Various natural and anthropogenic sources, such as coal, vehicles, paint, waste incineration, smelting, and metallurgy, can affect the Pb concentrations and isotope ratios in PM2.5. Pb isotope ratios (206Pb/207Pb and 208Pb/207Pb) are known to vary depending on their sources (coal, petrol, industrial, paint, and ore) [48,49,50]. The 206Pb/207Pb ratio was somewhat lower in Beijing (1.166) than Gwangju (1.176), while the 208Pb/207Pb ratio was similar in range for both cities (Beijing = 2.444 and Gwangju = 2.439). Both Pb isotope ratios were close to values typically associated with industry and coal sources [48,51,52,53,54], suggesting that the Pb at both sites were anthropogenically sourced. The lower 206Pb/207Pb ratio indicates that industry and coal sources should be more responsible for the Pb in Beijing, relative to Gwangju (p < 0.05).
We investigated the characteristics of the winter PM2.5 events at the Beijing site. Three PM2.5 events were observed in Beijing, and each event showed different chemical characteristics. The chemical species which experienced the largest increase in mass fractions between nonevent and event days differed for each PM2.5 event, as shown in Figure 5. We compared the average mass fraction values of each chemical component between PM2.5 event days and nonevent days.
In PM2.5 event 1, K+, Cl, NO3, and organic acids in PM2.5 increased significantly with a low wind speed, suggesting that primary combustion aerosols from biomass burning and coal burning, and the secondary formation of nitrate and organics, contributed to the elevated PM2.5 concentrations under stagnant conditions. Under stagnant conditions, concentrations of NO2, SO2, and CO also increased (Table S2 and Figure S1 in supplementary material). The acid fractions (polar and benzo carboxylic acids) increased significantly, suggesting that secondary organic aerosols (SOA) contributed to the increase in PM2.5. The percentage of CHON and CHN in WISOC increased from 41.0% to 49.1% and 3.6% to 6.4%, respectively, in PM2.5 event 1 compared to nonevent days, indicating the formation of organic-nitrogen compounds which can originate from biomass burning and/or form by secondary process.
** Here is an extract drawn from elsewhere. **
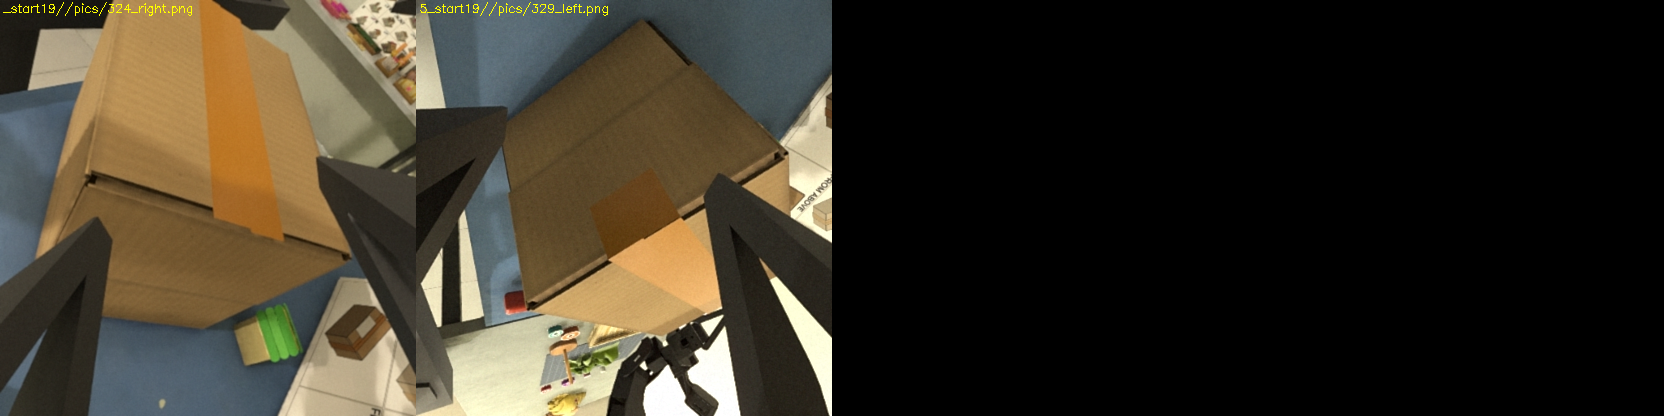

In PM2.5 event 2, EC showed the highest increase, followed by K+ and Cl with low wind speeds, suggesting the highest PM2.5 contributions from primary combustion aerosols emitted from vehicles (diesel) increased significantly with biomass burning under stagnant conditions. The percentage of CHON and CHN organic groups in WISOC increased from 41.0% to 43.5% and 3.6% to 4.2%, respectively, in PM2.5 event 2 compared to nonevent days, indicating the formation of organic-nitrogen compounds.
High mass resolution data also indicated the peak area percent of PAHs, hopanes, and sugar in WISOC in PM2.5 events 1 and 2 increased compared to nonevent days, suggesting that the diversity of primary combustion sources increased in the PM2.5 events. DBE (unsaturation index) and AI also increased in PM2.5 events 1 and 2, inferring a higher number of aromatic compounds and unsaturated organics in WISOC (16.75 of DBE and 0.51 of AI in PM2.5 event 1, and 14.37 of DBE and 0.40 of AI in PM2.5 event 2) relative to nonevent days (13.49 of DBE and 0.37 of AI).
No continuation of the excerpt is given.